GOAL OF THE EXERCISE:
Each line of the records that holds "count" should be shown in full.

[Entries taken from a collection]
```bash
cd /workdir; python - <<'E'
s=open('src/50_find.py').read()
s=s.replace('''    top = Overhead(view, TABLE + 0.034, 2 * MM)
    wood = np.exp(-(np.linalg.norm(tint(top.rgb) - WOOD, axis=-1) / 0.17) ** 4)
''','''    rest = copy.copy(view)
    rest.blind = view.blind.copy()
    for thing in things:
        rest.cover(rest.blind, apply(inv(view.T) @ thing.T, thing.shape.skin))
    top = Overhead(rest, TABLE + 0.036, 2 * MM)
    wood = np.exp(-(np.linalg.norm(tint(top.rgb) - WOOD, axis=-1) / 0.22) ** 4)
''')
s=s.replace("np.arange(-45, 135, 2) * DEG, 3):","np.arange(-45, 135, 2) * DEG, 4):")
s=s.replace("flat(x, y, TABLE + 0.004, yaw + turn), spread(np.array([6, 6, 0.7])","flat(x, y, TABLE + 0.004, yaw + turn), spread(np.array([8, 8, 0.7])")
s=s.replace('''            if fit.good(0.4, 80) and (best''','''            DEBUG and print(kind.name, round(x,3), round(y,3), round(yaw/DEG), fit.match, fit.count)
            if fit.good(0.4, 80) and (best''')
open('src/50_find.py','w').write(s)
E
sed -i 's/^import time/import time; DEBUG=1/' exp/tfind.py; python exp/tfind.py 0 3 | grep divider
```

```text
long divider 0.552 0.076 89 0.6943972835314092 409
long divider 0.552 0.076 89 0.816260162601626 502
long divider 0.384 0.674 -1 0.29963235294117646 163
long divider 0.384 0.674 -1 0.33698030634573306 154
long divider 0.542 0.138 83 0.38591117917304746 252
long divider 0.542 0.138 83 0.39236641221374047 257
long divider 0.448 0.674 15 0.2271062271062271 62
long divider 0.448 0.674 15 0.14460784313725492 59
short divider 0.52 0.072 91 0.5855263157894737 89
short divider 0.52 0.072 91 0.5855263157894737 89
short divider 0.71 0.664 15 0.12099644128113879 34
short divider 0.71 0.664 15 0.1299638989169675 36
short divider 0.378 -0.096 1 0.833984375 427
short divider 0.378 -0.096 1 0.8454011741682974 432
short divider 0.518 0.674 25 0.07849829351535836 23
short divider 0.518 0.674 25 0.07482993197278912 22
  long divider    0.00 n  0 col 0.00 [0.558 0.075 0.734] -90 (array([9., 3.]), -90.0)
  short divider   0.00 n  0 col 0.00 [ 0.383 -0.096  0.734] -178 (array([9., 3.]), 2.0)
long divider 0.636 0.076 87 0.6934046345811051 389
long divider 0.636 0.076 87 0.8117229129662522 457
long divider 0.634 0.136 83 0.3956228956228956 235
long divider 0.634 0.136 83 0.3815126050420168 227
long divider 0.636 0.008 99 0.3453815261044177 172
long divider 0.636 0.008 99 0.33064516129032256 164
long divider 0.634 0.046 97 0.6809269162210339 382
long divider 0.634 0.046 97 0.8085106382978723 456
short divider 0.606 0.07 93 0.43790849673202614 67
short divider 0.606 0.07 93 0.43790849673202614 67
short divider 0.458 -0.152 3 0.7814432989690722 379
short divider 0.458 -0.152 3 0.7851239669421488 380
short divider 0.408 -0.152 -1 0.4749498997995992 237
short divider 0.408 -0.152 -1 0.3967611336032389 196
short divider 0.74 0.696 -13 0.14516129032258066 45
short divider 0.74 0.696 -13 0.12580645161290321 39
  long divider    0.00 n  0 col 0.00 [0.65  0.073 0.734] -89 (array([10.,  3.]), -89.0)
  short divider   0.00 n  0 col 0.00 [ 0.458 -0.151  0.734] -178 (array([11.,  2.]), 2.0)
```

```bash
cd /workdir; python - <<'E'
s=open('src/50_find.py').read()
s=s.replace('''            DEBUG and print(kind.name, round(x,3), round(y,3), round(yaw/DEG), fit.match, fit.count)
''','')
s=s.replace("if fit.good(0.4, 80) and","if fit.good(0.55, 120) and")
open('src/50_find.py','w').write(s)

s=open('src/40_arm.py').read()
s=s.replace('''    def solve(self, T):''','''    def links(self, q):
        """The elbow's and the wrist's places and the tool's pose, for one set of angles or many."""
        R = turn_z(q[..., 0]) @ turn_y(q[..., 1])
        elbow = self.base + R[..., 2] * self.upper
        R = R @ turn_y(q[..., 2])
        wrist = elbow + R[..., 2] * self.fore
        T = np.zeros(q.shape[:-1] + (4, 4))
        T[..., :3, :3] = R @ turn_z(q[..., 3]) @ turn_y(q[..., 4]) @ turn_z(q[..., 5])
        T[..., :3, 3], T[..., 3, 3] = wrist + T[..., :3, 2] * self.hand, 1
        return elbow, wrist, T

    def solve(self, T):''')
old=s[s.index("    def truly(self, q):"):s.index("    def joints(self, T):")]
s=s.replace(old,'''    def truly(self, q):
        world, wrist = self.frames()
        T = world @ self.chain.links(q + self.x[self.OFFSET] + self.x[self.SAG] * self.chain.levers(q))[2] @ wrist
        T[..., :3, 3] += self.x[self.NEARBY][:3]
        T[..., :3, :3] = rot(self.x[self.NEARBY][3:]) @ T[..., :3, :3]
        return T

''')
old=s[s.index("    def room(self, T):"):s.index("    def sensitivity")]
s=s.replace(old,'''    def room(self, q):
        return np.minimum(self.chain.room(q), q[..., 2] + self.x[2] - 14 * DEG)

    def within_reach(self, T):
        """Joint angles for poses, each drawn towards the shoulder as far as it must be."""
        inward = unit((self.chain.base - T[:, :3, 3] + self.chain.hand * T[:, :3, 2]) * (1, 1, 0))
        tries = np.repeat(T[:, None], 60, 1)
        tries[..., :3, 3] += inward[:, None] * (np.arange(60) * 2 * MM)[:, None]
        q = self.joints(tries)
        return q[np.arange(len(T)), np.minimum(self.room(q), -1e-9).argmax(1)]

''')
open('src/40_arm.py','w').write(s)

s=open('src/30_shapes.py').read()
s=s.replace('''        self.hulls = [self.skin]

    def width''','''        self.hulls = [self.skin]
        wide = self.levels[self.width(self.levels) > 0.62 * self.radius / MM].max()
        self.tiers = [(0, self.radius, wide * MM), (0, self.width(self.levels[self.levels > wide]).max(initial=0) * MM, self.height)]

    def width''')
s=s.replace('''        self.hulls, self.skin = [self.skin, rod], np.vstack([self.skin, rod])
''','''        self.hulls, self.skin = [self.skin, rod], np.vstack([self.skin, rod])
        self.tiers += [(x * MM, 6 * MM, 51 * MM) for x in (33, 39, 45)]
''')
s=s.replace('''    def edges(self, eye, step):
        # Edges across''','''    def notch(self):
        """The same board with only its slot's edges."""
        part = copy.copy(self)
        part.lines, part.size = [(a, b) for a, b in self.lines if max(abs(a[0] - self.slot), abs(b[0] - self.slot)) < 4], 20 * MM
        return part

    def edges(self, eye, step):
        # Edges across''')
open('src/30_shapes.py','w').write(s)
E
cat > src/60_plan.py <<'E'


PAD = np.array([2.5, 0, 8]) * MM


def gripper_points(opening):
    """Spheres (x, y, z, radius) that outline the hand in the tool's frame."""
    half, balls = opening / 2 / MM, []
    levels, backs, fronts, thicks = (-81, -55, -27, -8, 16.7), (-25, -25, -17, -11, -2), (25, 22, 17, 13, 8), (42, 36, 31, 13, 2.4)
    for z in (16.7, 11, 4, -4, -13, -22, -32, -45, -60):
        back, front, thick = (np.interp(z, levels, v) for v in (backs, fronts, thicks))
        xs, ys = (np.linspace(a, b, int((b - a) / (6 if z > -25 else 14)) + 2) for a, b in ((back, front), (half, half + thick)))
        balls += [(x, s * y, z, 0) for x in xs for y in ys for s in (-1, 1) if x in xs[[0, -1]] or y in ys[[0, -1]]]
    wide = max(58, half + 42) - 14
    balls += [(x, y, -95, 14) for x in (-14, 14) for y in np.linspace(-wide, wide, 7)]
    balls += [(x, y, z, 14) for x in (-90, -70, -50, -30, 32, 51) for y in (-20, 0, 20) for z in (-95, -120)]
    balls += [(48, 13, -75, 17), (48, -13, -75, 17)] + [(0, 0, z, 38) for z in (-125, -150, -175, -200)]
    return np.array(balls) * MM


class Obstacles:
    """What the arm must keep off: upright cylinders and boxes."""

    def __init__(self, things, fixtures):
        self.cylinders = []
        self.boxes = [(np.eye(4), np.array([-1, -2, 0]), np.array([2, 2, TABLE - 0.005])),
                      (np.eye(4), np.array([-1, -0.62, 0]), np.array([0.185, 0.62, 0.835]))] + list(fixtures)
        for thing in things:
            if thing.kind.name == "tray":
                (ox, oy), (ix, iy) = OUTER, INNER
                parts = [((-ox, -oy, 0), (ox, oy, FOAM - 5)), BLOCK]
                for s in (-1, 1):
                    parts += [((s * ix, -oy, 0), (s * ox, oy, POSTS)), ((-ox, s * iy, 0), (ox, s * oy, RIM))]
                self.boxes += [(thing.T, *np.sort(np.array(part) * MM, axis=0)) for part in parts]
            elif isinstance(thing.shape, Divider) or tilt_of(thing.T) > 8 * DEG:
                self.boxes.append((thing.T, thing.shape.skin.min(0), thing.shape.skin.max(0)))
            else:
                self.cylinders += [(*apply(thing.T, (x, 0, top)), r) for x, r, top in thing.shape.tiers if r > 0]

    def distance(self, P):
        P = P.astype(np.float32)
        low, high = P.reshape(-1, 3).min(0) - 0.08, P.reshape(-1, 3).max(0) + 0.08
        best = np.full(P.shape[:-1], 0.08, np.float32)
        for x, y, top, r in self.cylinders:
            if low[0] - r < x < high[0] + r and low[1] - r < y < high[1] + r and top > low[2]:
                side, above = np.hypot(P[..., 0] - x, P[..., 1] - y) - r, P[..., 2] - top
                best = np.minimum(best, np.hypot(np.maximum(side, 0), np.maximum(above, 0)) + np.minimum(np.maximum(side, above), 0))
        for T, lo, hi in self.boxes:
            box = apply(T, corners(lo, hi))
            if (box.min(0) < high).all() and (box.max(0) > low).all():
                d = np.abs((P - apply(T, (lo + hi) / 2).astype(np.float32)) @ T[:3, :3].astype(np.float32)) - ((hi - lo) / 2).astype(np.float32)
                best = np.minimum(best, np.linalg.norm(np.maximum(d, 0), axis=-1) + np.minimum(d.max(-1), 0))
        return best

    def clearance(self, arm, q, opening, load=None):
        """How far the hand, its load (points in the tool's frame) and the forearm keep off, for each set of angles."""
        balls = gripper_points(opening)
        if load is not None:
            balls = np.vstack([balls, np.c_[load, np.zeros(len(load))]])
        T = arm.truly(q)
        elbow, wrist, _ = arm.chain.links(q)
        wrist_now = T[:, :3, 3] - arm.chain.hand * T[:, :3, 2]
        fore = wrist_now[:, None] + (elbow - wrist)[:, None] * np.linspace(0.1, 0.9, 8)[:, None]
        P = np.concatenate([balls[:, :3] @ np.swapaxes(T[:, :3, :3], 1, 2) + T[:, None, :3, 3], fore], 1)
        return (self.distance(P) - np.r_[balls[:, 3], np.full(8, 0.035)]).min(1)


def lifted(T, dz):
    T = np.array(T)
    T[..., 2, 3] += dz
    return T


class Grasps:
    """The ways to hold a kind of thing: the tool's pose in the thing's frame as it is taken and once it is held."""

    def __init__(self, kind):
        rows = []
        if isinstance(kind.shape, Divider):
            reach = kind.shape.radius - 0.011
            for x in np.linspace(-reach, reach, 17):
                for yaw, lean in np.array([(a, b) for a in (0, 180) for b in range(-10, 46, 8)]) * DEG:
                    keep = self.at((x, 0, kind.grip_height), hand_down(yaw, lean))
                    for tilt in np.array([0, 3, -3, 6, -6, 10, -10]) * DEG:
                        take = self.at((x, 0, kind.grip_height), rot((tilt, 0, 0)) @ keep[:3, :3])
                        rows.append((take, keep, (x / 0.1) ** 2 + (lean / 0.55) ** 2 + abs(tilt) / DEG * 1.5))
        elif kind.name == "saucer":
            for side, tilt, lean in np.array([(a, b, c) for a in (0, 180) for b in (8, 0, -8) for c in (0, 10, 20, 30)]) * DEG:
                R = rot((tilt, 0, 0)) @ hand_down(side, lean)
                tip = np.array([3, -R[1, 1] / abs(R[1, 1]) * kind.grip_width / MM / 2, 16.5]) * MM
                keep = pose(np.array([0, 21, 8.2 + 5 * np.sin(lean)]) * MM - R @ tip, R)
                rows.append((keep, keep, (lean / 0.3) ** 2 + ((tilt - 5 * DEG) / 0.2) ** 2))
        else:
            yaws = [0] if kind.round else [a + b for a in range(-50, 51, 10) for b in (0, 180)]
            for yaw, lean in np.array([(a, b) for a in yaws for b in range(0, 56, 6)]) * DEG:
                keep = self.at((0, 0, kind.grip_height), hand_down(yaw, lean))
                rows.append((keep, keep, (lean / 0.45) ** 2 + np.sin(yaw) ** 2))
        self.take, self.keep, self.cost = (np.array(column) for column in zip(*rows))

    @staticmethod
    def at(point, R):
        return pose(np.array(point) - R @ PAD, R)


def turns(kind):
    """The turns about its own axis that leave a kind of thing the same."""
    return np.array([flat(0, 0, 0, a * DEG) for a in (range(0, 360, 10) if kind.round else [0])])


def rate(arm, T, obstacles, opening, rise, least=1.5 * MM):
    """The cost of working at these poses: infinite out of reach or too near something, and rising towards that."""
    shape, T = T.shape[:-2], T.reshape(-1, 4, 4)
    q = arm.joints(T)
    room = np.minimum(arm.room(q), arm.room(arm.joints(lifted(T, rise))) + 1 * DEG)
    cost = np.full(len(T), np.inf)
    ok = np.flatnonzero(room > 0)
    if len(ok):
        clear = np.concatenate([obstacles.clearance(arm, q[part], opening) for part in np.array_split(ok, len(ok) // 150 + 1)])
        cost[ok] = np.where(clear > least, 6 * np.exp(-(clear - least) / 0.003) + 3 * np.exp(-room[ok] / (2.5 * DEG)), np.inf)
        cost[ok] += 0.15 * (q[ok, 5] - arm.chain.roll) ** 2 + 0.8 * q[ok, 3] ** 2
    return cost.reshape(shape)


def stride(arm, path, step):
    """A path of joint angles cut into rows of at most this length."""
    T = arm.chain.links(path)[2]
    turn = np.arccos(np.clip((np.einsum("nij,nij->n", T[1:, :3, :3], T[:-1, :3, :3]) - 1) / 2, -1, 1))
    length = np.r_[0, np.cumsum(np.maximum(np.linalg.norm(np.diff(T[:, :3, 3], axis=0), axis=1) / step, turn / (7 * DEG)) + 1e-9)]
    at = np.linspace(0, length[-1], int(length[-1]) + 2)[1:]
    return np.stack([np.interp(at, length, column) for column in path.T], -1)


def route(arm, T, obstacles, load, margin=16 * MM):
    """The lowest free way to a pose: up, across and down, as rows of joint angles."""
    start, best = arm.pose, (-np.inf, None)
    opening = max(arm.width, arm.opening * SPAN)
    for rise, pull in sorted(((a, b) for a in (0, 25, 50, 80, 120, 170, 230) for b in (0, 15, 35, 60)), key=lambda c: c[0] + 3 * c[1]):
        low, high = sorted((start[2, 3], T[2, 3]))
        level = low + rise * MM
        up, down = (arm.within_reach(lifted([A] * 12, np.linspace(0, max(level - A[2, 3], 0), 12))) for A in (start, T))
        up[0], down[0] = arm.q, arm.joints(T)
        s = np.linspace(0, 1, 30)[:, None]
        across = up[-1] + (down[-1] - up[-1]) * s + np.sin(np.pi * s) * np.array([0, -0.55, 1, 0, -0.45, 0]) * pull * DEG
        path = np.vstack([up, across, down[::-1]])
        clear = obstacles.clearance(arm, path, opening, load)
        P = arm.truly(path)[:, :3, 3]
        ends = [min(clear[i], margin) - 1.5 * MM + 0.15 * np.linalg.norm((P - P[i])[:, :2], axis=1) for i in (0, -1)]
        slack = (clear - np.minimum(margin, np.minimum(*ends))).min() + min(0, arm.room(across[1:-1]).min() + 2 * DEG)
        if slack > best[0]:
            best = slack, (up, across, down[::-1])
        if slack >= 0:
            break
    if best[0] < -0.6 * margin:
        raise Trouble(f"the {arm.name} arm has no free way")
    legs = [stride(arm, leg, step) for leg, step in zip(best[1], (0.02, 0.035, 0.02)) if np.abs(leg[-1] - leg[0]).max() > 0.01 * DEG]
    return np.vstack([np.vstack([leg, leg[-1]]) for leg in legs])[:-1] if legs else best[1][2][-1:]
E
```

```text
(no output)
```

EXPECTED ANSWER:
s=s.replace('''            if fit.good(0.4, 80) and (best''','''            DEBUG and print(kind.name, round(x,3), round(y,3), round(yaw/DEG), fit.match, fit.count)
s=s.replace('''            DEBUG and print(kind.name, round(x,3), round(y,3), round(yaw/DEG), fit.match, fit.count)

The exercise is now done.